From 1650 to 1860, the U.S and Canada were the dumping grounds for 4.4 percent of the West Africans. Today, it continues to be the soil still stained with our blood. And the Black child is tired of the continued condoning of her death.
At UNC, Black academics — Real Silent Sam Coalition, the National Pan-Hellenic Council, Black Student Movement and others — have come together to demand, under the hashtag #WeDemandUNC that the legacies of normalizing Black death, invisiblizing Black pain and promoting Black exploitation come to an end.
Outside of the sneering and empty-handed critique, there has also been pushback in the realm of pragmatism, with students asking: are the demands practical?

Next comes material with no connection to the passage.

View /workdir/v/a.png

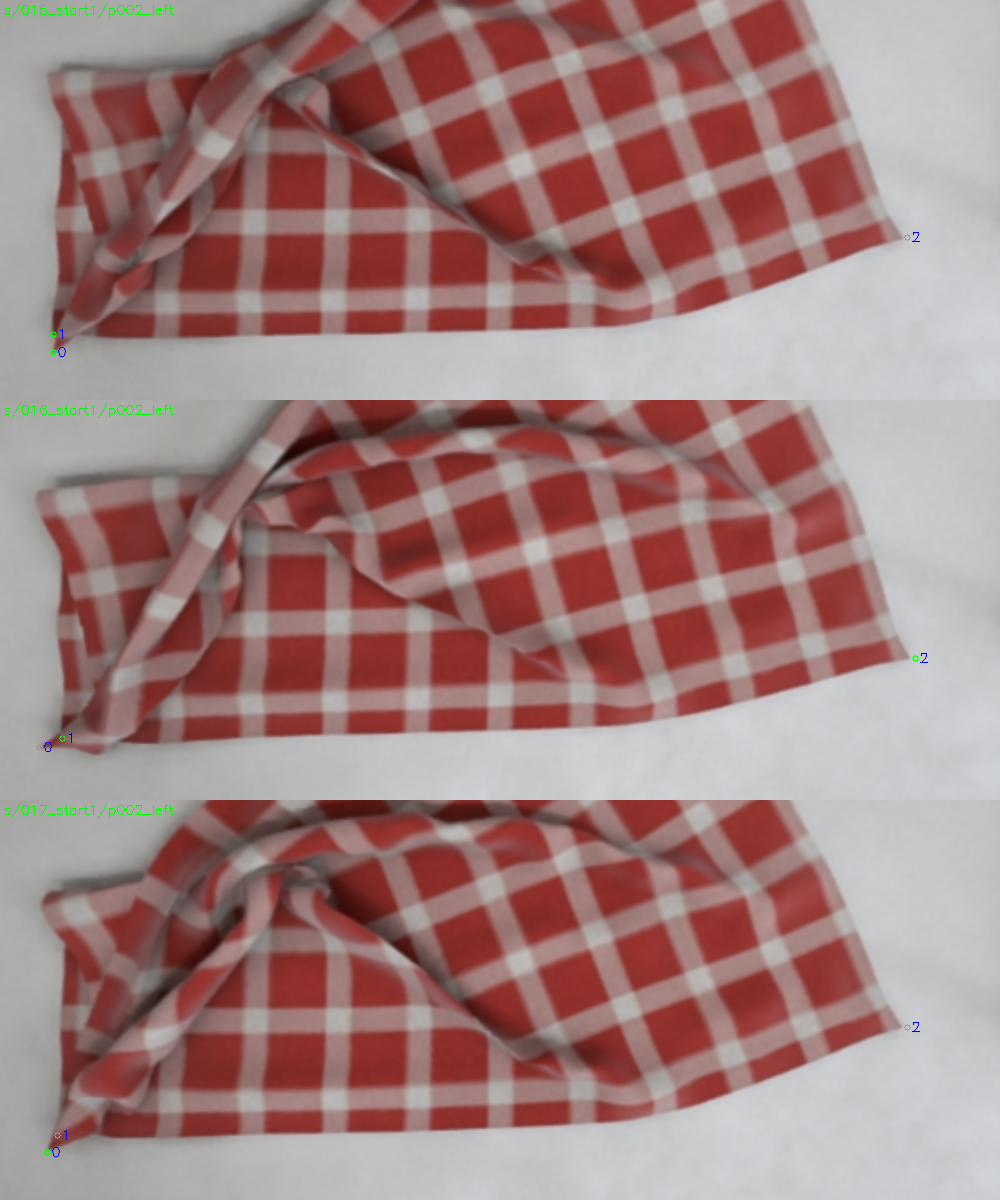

First, let it be understood that the world is an imagined space. That nothing of progress happens accepting the rules of this limited social imaginary. What’s more, this social imaginary — cisheteropatriarchal capitalism — is in total opposition to the Black body. We must interrogate then what, to the Black child, is pragmatism and what is its utility? Pragmatism is a device used to plant fear of and sprout allegiance to an oppressive system, all the while suffocating the Black imagination.
This being said, the reclamation of ourselves — our dynamic imaginations, our unity as African kin-folk within and outside the diaspora — is the only way about our liberation.
Secondly, we are the survivors. As Africans stolen across whole oceans, swallowed small into forced slavery and cut off from native tongue, native country and native peoples, we must not forget those who came before us. That in this euphemistic “translatlantic slave trade,” millions of our ancestors died. Died in castles. Died in the ocean. Died on plantations. But we have our lives.
This is a living history. Slavery to the Black person is a contemporary, and daily, social death labeled with a different name, stamped with a different date, acted by different players. Not only must we remember the sacrifices of our ancestors, but our ancestors continue to live within us —calling, pleading, whispering, singing, offering. And we cannot ignore their stirring.